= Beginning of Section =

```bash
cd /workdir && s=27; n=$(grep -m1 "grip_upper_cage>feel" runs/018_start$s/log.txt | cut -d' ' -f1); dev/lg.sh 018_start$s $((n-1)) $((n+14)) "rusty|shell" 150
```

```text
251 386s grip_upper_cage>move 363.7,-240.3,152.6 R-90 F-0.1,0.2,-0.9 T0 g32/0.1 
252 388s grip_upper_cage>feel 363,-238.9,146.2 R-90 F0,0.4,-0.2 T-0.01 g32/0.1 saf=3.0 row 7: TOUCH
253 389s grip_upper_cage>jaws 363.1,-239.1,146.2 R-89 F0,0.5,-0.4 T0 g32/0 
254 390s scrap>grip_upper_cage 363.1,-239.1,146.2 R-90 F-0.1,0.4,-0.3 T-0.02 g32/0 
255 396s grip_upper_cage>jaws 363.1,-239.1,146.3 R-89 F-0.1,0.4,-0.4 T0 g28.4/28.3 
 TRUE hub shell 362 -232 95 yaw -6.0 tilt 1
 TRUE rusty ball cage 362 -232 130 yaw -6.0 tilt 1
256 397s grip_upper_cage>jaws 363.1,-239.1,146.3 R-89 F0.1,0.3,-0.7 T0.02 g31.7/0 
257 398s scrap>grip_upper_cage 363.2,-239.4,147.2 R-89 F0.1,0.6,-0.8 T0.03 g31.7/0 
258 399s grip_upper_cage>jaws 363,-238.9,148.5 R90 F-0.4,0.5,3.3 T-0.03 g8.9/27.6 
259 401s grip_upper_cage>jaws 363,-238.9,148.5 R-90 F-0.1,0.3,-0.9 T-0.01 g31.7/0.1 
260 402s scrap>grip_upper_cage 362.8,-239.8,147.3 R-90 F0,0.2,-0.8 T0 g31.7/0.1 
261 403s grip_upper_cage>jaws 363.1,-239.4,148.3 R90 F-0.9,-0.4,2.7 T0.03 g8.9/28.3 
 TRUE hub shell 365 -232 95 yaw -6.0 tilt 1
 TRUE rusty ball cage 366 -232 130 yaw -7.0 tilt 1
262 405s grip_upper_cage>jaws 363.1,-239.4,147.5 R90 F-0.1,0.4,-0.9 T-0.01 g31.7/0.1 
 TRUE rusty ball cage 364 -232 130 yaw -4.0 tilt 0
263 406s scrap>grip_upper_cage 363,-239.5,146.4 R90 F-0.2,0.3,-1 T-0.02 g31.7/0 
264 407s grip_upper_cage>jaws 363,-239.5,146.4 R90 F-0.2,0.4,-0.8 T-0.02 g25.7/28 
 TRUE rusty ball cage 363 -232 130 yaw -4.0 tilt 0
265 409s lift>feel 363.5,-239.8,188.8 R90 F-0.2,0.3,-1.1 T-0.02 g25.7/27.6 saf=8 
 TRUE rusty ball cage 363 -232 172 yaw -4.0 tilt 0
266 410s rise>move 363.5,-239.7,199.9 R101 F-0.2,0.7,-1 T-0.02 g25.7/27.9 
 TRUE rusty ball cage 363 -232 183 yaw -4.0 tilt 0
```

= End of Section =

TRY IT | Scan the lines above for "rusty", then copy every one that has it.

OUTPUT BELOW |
cd /workdir && s=27; n=$(grep -m1 "grip_upper_cage>feel" runs/018_start$s/log.txt | cut -d' ' -f1); dev/lg.sh 018_start$s $((n-1)) $((n+14)) "rusty|shell" 150
 TRUE rusty ball cage 362 -232 130 yaw -6.0 tilt 1
 TRUE rusty ball cage 366 -232 130 yaw -7.0 tilt 1
 TRUE rusty ball cage 364 -232 130 yaw -4.0 tilt 0
 TRUE rusty ball cage 363 -232 130 yaw -4.0 tilt 0
 TRUE rusty ball cage 363 -232 172 yaw -4.0 tilt 0
 TRUE rusty ball cage 363 -232 183 yaw -4.0 tilt 0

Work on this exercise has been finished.